= Spinka financial controversy =

Tax fraud and money laundering case

The Spinka financial controversy was a 2007 case in the United States in which five charitable organizations under the auspices of the Brooklyn-based Spinka Hasidic sect were investigated for tax fraud and money laundering, resulting in the convictions of the sect's rebbe, his assistant, a banker, and several others.

==Indictments and arrests==
Grand Rabbi Naftali Tzvi Weisz and his gabbai (assistant), Moshe Zigelman, bank manager Joseph Roth, along with three others were arrested in Los Angeles by the FBI on December 19, 2007 on charges of conspiracy to defraud the Internal Revenue Service, mail fraud, money laundering, and operating an illegal money remitting business. Zigelman was also charged with aiding in the preparation of fraudulent income tax returns. Two other men were charged in the scheme, but were believed to be in Israel.

Weisz and Zigelman had solicited $8.7 million in bogus charitable donations since 1996, of which up to 95% were refunded, while the sect kept nearly $750,000 as a kickback. The donors fraudulently claimed the contributions on their income tax returns. Money was laundered with the help of Roth via jewelry businesses in Los Angeles, as well as banks and other businesses in Israel. Additionally, five Brooklyn-based Spinka-run charities were also included as defendants in the money laundering charge.

The case was broken with the help of a confidential informant, Robert Kasirer, who turned state's evidence in October 2004. He had contributed $1.7 million to the charity fraud scheme, was facing separate civil charges related to fraud in his health care business, and secretly recorded the others for investigators.

==Convictions and sentencing==
Joseph Roth, a manager for United Mizrahi Bank, pleaded guilty on June 27, 2008 to one count of conspiracy to commit tax fraud before United States District Judge George P. Schiavelli in Los Angeles. He was later sentenced to fourteen months in prison, time served. Zeligman pleaded guilty in June 2008 to a conspiracy charge, and was sentenced on March 30, 2009 by US District Judge John F. Walter to 24 months in prison. He admitted guilt through an interpreter, and asked for leniency, citing the Jewish concept of teshuva.
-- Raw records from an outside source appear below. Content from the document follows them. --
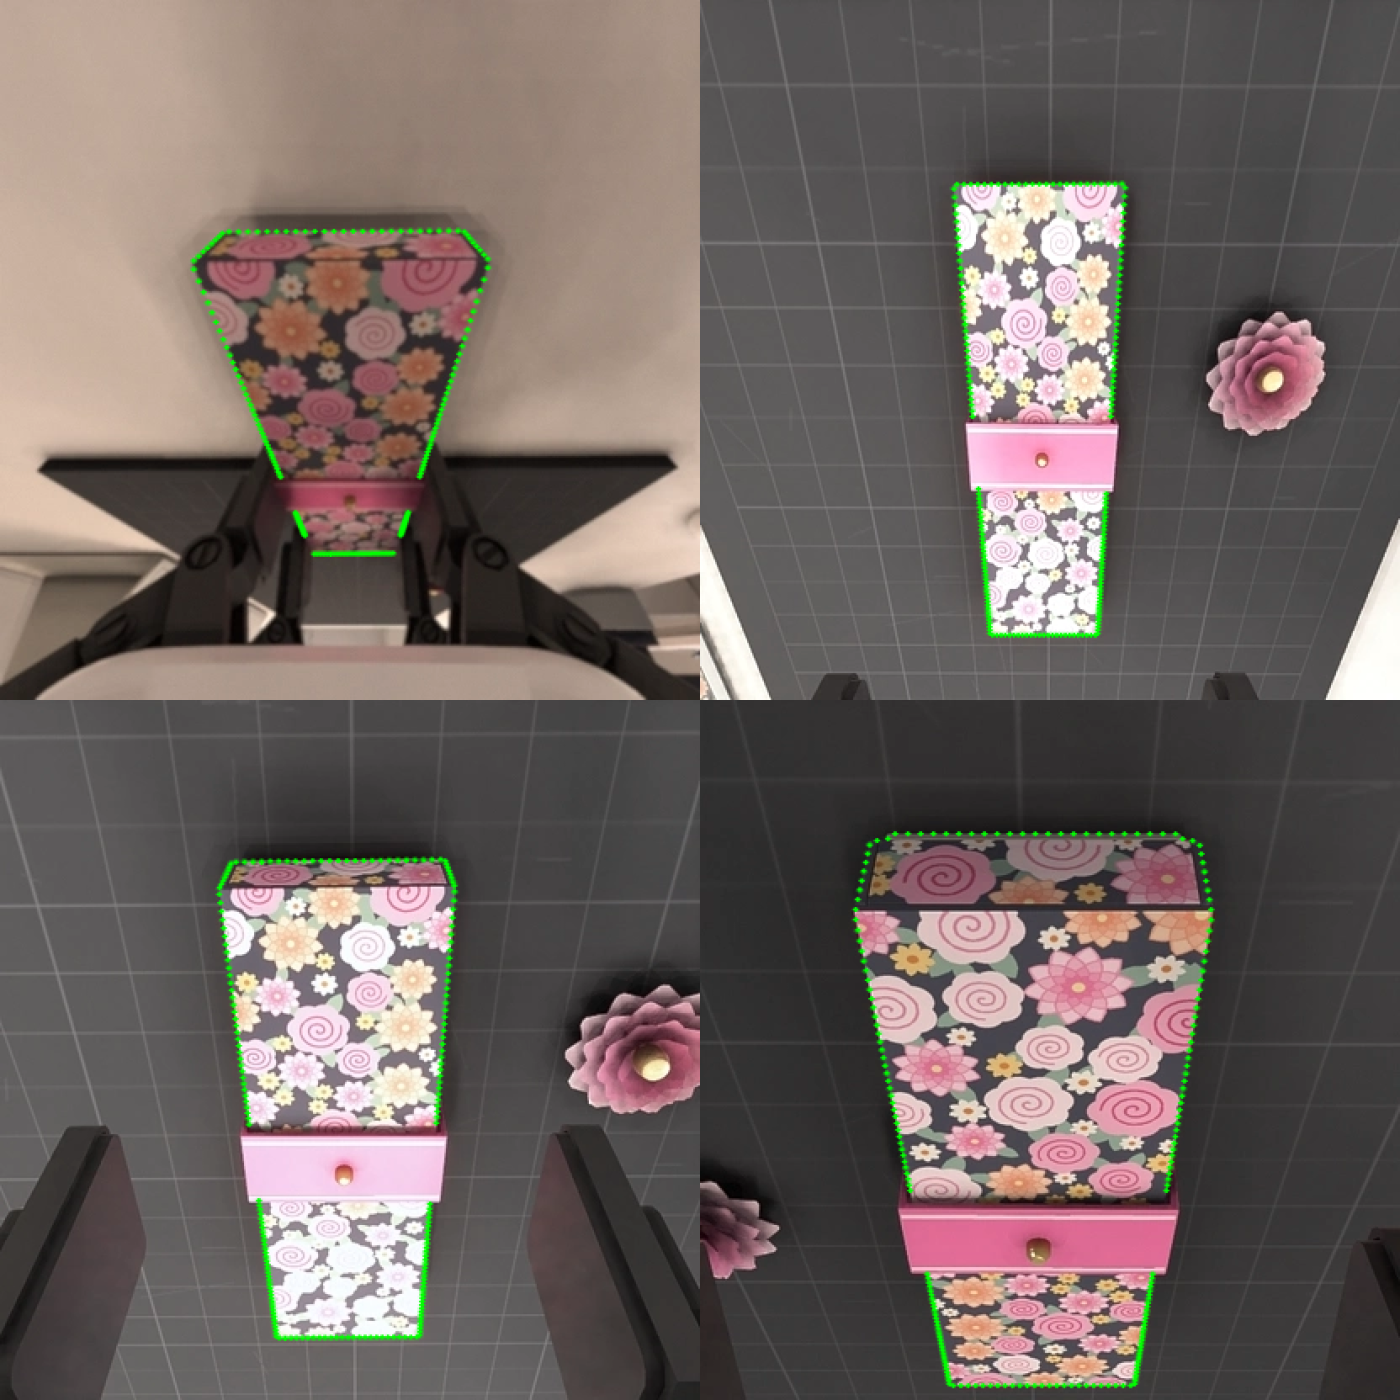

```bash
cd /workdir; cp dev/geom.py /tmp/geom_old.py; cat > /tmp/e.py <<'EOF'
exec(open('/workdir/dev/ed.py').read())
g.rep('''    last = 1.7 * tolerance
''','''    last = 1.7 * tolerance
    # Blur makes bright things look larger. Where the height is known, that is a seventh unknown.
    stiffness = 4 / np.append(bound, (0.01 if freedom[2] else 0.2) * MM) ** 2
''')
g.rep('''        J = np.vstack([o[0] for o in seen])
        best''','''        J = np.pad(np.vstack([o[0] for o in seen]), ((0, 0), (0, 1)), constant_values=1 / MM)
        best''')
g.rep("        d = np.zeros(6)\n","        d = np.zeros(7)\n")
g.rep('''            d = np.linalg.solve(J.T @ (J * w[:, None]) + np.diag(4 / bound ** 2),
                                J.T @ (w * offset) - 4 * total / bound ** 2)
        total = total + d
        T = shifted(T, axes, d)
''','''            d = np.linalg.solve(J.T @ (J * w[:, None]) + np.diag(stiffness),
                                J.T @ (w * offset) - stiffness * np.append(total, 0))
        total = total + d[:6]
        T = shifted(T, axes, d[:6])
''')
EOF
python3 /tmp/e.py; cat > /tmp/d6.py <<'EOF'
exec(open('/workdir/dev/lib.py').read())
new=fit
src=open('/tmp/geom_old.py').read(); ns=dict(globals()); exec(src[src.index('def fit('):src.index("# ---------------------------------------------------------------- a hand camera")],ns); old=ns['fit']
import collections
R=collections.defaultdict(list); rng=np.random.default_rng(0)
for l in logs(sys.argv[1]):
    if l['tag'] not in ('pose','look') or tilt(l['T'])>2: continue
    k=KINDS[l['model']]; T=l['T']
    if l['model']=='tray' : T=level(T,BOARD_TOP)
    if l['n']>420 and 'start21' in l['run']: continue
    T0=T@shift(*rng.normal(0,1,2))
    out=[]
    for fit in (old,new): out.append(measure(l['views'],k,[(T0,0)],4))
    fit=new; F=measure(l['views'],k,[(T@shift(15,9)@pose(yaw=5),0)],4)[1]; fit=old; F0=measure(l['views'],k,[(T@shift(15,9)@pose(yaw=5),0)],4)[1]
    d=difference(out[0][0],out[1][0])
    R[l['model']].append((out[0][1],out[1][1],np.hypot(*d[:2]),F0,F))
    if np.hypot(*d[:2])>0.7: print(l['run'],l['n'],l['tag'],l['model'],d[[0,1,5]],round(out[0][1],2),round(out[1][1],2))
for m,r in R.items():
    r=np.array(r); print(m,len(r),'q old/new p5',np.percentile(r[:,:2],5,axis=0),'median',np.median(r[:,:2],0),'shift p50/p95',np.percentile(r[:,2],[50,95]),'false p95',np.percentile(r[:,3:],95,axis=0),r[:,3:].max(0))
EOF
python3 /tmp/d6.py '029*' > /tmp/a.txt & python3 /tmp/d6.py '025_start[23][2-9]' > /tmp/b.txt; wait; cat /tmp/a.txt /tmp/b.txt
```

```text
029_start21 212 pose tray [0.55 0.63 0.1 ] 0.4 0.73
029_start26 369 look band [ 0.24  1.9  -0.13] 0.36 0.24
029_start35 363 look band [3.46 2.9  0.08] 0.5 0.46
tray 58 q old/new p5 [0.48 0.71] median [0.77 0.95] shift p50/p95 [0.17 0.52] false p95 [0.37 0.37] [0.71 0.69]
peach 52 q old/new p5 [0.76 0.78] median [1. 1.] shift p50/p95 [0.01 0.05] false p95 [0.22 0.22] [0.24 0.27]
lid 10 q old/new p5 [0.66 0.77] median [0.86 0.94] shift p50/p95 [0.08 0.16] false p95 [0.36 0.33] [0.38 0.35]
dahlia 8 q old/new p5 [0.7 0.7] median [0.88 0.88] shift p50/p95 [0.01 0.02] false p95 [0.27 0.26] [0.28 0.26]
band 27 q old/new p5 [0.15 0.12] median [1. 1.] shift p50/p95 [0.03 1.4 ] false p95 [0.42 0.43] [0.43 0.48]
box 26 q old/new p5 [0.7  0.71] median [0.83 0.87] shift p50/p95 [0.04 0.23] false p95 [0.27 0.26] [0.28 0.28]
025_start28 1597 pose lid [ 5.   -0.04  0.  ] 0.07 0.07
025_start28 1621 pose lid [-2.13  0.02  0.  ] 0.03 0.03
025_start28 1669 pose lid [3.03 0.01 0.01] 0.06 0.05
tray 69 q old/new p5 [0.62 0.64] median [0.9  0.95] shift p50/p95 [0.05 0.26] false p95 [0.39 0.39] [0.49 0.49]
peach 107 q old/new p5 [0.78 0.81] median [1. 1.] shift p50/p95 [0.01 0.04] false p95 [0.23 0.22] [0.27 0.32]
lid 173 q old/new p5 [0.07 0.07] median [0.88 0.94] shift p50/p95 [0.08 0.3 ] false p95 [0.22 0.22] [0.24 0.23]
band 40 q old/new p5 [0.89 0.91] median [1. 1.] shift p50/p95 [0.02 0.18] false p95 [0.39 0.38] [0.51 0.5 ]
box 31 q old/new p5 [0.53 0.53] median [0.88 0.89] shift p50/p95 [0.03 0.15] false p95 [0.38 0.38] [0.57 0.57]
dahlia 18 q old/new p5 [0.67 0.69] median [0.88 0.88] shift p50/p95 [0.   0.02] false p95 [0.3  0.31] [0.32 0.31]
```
Weisz and four others pleaded guilty on August 3, 2009 to charges of conspiracy to obstruct the IRS and operating an unlicensed money transmitting business before Judge Walter. The latter sentenced Weisz on December 21, 2009 to two years in prison, citing a belief that the scheme was not for personal enrichment in setting a shorter sentence. The four other defendants were sentenced each to four months imprisonment, ordered to do community service, as well as pay fines and/or forfeiture.

==Aftermath==
After his arrest, Weisz began to do community outreach, asking people to follow the law. Prosecutors affirmed this was helpful, but had still advocated a longer sentence than he received. He continued to speak out even after conviction, showing remorse for his actions.

Zigelman refused to testify before a federal grand jury in 2011 during a continuing investigation into alleged tax evasion by the sect. He cited the Jewish concept of mesirah, which restricts when Jews may testify against fellow Jews in a non-Jewish court, and was threatened with imprisonment for contempt of court. He was found in contempt by US District Judge Margaret M. Morrow on March 16, 2012 and was subject to up to eighteen months imprisonment unless he agreed to testify. He appealed to the 9th Circuit Court and was denied. He surrendered in May 2012 and was released by Morrow in December the same year, stating that further confinement would have no effect.

==Reactions==
After the arrests, rabbi Meyer H. May, president of the Rabbinical Council of California condemned the scheme, saying it was against Torah values to defraud the government. He also cautioned against lashon hara (gossip) and had emphasized the allegeds presumption of innocence. He urged the community to "examine its values, [commit] to truth, [and understand] how [God] wants us to act." Orthodox Jews wrestled with the issue of whether Kasirer, the informant, could be considered a moser (a Jew who reports another Jew to the government), but widely condemned the fraud scheme itself.

Jonathan Sarna, a professor of American Jewish history at Brandeis University noted that there was likely a cultural carryover from life under corrupt governments in Eastern Europe, and compared it to the fraudulent grant scheme in New Square, New York. Samuel Heilman, a professor at the City University of New York who studies Orthodox Judaism, told The Forward that such sects often disregard secular law and view the government as an enemy, but their actions are "more venal and selfish" than they would admit.